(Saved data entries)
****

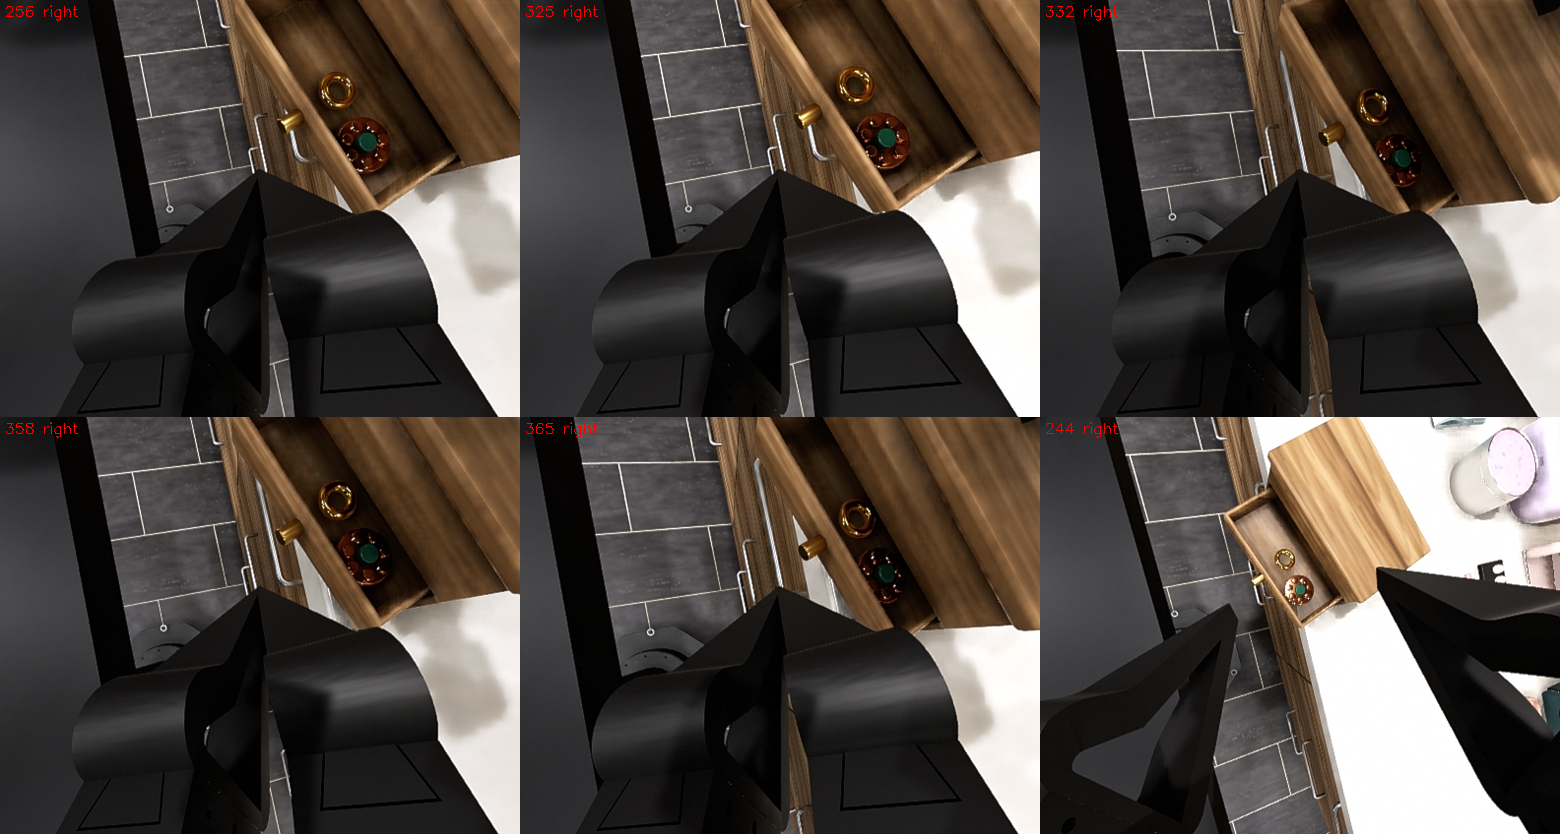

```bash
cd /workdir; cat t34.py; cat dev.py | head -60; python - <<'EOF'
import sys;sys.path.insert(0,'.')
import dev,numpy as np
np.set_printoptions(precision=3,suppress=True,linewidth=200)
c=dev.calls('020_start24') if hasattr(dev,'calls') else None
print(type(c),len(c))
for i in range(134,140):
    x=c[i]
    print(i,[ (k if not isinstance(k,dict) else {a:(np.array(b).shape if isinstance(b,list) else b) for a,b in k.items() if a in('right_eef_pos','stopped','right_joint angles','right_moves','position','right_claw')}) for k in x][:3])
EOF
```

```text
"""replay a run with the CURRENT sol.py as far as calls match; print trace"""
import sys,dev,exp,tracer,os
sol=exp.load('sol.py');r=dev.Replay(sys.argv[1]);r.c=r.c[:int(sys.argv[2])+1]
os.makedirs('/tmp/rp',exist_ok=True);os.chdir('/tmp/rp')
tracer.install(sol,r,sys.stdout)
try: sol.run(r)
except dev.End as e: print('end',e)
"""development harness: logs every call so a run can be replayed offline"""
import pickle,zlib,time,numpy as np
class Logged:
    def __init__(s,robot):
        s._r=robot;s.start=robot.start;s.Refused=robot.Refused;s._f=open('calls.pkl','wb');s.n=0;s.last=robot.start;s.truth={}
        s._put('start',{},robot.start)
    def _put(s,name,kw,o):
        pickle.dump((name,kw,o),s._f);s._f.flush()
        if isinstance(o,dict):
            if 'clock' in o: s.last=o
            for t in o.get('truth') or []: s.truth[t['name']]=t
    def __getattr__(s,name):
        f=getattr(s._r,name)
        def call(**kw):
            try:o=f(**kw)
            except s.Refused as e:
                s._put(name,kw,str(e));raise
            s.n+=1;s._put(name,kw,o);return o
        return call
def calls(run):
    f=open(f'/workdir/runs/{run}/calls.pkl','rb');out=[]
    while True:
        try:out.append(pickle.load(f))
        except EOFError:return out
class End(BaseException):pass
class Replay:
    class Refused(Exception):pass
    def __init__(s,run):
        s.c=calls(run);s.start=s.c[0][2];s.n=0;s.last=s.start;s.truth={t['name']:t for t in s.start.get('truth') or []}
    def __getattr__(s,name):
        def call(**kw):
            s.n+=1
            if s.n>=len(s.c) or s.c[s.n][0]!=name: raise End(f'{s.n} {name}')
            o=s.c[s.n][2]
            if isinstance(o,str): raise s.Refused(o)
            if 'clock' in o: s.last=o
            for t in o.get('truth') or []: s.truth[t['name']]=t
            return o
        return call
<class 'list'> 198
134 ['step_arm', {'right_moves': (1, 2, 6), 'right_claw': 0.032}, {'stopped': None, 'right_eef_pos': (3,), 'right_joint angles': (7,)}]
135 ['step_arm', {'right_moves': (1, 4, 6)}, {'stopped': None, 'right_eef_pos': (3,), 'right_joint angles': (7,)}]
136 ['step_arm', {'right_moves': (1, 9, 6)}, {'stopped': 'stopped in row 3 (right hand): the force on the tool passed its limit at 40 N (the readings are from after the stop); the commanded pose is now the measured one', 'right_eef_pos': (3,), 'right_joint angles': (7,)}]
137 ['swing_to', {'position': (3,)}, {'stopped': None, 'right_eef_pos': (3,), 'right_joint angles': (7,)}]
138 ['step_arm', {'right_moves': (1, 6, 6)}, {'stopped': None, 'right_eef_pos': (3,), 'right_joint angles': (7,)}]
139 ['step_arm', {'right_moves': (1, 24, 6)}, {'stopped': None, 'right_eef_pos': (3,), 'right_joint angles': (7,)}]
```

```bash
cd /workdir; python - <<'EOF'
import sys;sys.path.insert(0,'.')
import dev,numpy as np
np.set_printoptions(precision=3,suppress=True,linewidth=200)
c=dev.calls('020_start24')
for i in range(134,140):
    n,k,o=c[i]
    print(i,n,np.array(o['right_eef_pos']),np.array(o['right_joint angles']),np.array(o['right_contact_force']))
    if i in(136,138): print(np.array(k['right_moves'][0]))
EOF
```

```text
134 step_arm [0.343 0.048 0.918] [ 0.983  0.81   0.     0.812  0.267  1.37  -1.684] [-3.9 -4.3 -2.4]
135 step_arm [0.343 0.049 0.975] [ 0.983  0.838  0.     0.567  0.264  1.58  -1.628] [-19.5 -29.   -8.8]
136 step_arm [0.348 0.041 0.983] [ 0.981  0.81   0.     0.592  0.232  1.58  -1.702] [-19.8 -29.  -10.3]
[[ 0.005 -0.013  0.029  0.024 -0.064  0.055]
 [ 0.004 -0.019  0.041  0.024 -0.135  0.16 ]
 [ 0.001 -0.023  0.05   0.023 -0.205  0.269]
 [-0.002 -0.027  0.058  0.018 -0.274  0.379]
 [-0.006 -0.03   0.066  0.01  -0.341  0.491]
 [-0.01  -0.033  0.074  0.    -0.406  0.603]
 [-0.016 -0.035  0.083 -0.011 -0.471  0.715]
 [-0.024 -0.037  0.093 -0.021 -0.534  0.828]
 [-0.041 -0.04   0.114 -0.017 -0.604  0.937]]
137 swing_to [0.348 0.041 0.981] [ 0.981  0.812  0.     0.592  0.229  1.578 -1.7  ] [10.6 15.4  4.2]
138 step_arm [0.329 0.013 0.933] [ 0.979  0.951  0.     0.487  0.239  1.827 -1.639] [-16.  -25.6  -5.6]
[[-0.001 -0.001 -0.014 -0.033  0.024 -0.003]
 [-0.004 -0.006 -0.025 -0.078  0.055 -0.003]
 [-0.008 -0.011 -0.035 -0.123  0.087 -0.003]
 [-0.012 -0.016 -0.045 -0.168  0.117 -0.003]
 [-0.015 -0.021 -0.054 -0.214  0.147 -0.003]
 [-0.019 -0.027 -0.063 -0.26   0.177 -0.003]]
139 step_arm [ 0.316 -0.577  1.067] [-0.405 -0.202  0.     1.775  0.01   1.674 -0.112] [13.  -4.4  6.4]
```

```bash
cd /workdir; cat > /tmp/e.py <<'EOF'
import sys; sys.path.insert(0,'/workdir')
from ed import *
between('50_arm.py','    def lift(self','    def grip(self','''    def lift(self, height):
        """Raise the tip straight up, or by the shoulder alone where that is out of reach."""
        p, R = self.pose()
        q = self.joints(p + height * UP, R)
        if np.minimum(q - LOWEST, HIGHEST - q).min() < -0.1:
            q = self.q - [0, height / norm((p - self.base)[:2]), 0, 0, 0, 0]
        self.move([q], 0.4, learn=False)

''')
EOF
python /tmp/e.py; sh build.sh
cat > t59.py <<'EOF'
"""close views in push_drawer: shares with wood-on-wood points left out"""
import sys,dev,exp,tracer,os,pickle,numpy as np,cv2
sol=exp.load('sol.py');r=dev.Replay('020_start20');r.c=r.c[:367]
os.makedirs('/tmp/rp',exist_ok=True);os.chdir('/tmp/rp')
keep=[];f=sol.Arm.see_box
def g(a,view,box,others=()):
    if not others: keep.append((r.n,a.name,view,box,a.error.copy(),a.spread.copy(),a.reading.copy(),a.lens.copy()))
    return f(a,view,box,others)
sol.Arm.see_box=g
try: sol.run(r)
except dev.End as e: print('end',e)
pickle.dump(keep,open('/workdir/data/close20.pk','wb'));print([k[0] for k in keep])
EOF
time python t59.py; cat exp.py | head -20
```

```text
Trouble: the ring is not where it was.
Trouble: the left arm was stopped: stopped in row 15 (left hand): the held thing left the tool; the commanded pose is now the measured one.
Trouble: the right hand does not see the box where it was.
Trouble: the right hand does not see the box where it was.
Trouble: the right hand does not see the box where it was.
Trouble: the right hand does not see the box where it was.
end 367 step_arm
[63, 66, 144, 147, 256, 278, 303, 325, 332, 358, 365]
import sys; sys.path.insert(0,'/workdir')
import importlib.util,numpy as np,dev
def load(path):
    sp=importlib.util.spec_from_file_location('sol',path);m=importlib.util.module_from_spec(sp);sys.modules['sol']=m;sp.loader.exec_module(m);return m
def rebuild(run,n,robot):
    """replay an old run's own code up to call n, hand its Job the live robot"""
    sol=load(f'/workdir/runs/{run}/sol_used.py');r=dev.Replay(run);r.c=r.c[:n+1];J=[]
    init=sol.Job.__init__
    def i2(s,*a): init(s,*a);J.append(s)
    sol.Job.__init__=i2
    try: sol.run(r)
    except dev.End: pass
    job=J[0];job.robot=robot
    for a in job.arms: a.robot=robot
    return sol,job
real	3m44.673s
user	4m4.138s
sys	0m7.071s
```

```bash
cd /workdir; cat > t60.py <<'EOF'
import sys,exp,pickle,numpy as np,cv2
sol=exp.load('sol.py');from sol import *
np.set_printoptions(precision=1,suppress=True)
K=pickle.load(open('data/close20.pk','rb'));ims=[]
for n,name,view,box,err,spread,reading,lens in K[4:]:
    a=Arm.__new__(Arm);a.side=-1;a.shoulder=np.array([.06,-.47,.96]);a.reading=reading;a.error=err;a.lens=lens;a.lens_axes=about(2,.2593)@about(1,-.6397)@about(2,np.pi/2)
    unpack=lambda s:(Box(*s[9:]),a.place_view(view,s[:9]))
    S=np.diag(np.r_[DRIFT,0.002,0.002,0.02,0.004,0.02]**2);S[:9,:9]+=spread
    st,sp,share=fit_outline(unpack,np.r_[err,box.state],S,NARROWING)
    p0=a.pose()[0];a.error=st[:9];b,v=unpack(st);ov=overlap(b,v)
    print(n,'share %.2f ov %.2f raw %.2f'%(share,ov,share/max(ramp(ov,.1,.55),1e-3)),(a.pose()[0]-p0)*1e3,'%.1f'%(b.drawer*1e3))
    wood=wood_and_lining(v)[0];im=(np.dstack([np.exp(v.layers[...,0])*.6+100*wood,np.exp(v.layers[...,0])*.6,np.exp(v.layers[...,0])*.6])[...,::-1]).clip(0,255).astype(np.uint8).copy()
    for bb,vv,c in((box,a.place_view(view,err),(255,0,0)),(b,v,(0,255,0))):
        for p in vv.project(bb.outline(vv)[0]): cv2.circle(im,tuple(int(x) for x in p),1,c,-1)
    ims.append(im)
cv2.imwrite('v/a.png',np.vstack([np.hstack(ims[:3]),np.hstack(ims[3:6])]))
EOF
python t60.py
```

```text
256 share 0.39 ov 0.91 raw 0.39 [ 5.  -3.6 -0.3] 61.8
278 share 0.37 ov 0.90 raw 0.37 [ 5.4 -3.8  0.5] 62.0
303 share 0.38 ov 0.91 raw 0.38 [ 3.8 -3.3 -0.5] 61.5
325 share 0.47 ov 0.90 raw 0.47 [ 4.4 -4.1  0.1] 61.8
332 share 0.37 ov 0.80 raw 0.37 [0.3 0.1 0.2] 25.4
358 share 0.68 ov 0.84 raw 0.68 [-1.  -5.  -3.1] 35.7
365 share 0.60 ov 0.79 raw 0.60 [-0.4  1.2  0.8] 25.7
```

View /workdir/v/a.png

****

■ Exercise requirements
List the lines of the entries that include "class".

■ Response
class Logged:
class End(BaseException):pass
class Replay:
    class Refused(Exception):pass
<class 'list'> 198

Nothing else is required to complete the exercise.